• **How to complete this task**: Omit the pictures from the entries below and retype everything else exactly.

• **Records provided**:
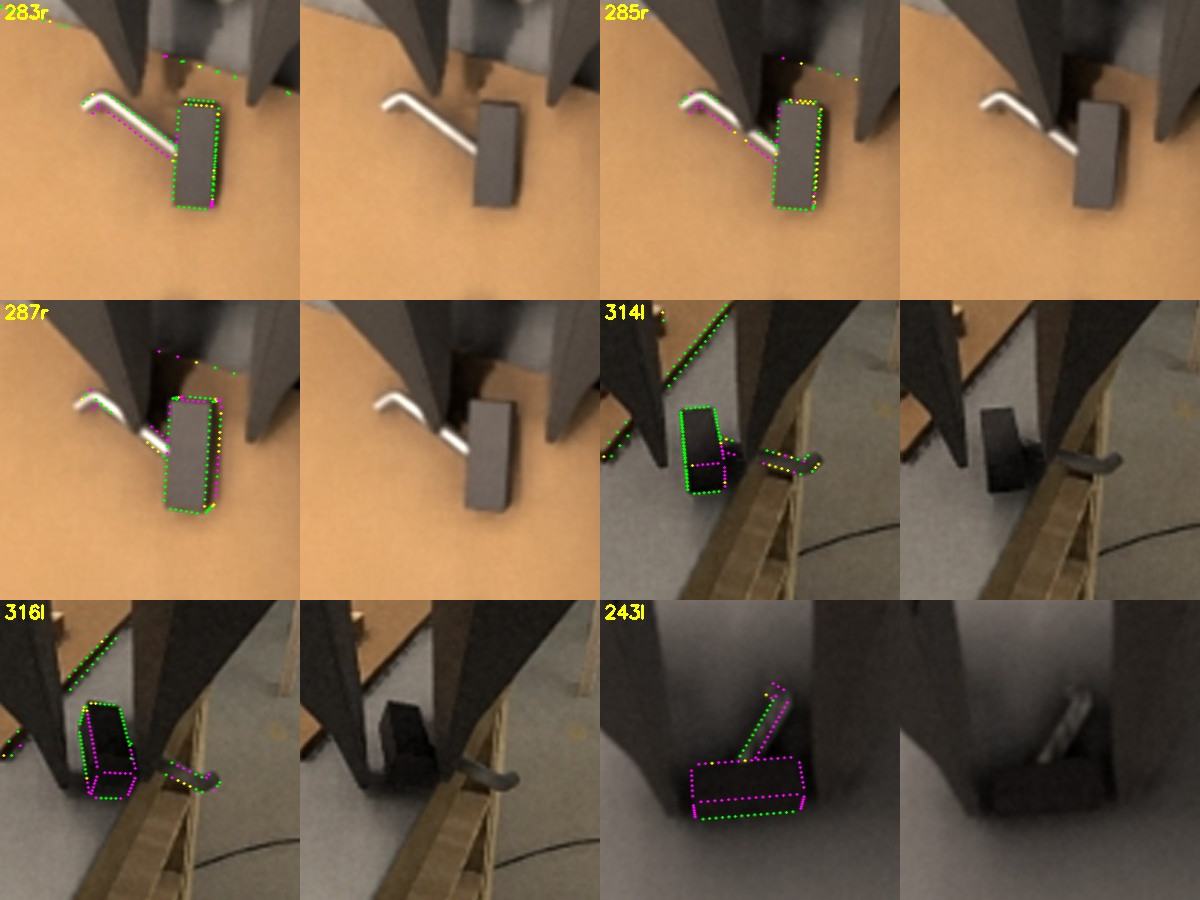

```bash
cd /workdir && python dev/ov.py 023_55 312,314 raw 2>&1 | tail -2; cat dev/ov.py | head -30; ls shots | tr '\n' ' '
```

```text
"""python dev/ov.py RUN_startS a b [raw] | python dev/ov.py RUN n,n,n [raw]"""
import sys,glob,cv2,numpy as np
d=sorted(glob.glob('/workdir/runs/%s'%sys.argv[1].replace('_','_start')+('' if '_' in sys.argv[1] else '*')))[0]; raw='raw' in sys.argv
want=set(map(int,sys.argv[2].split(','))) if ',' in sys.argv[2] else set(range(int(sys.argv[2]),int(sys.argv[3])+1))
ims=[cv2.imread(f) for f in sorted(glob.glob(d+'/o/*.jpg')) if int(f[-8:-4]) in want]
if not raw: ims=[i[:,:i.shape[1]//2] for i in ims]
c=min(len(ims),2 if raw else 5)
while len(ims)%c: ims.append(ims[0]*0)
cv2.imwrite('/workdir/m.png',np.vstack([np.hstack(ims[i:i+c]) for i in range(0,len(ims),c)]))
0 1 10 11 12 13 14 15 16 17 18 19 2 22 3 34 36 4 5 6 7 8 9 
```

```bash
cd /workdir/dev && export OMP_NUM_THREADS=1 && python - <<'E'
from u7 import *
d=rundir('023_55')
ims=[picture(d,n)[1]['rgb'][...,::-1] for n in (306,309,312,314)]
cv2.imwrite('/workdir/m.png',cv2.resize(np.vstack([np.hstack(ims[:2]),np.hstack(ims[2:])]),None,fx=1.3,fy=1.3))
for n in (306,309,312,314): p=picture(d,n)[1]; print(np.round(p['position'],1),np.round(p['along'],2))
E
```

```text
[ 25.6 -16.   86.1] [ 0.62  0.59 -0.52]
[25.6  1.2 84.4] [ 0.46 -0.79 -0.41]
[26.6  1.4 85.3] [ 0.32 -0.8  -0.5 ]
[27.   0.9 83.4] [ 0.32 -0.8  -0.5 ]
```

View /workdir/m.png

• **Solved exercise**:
```bash
cd /workdir && python dev/ov.py 023_55 312,314 raw 2>&1 | tail -2; cat dev/ov.py | head -30; ls shots | tr '\n' ' '
```

```text
"""python dev/ov.py RUN_startS a b [raw] | python dev/ov.py RUN n,n,n [raw]"""
import sys,glob,cv2,numpy as np
d=sorted(glob.glob('/workdir/runs/%s'%sys.argv[1].replace('_','_start')+('' if '_' in sys.argv[1] else '*')))[0]; raw='raw' in sys.argv
want=set(map(int,sys.argv[2].split(','))) if ',' in sys.argv[2] else set(range(int(sys.argv[2]),int(sys.argv[3])+1))
ims=[cv2.imread(f) for f in sorted(glob.glob(d+'/o/*.jpg')) if int(f[-8:-4]) in want]
if not raw: ims=[i[:,:i.shape[1]//2] for i in ims]
c=min(len(ims),2 if raw else 5)
while len(ims)%c: ims.append(ims[0]*0)
cv2.imwrite('/workdir/m.png',np.vstack([np.hstack(ims[i:i+c]) for i in range(0,len(ims),c)]))
0 1 10 11 12 13 14 15 16 17 18 19 2 22 3 34 36 4 5 6 7 8 9 
```

```bash
cd /workdir/dev && export OMP_NUM_THREADS=1 && python - <<'E'
from u7 import *
d=rundir('023_55')
ims=[picture(d,n)[1]['rgb'][...,::-1] for n in (306,309,312,314)]
cv2.imwrite('/workdir/m.png',cv2.resize(np.vstack([np.hstack(ims[:2]),np.hstack(ims[2:])]),None,fx=1.3,fy=1.3))
for n in (306,309,312,314): p=picture(d,n)[1]; print(np.round(p['position'],1),np.round(p['along'],2))
E
```

```text
[ 25.6 -16.   86.1] [ 0.62  0.59 -0.52]
[25.6  1.2 84.4] [ 0.46 -0.79 -0.41]
[26.6  1.4 85.3] [ 0.32 -0.8  -0.5 ]
[27.   0.9 83.4] [ 0.32 -0.8  -0.5 ]
```

View /workdir/m.png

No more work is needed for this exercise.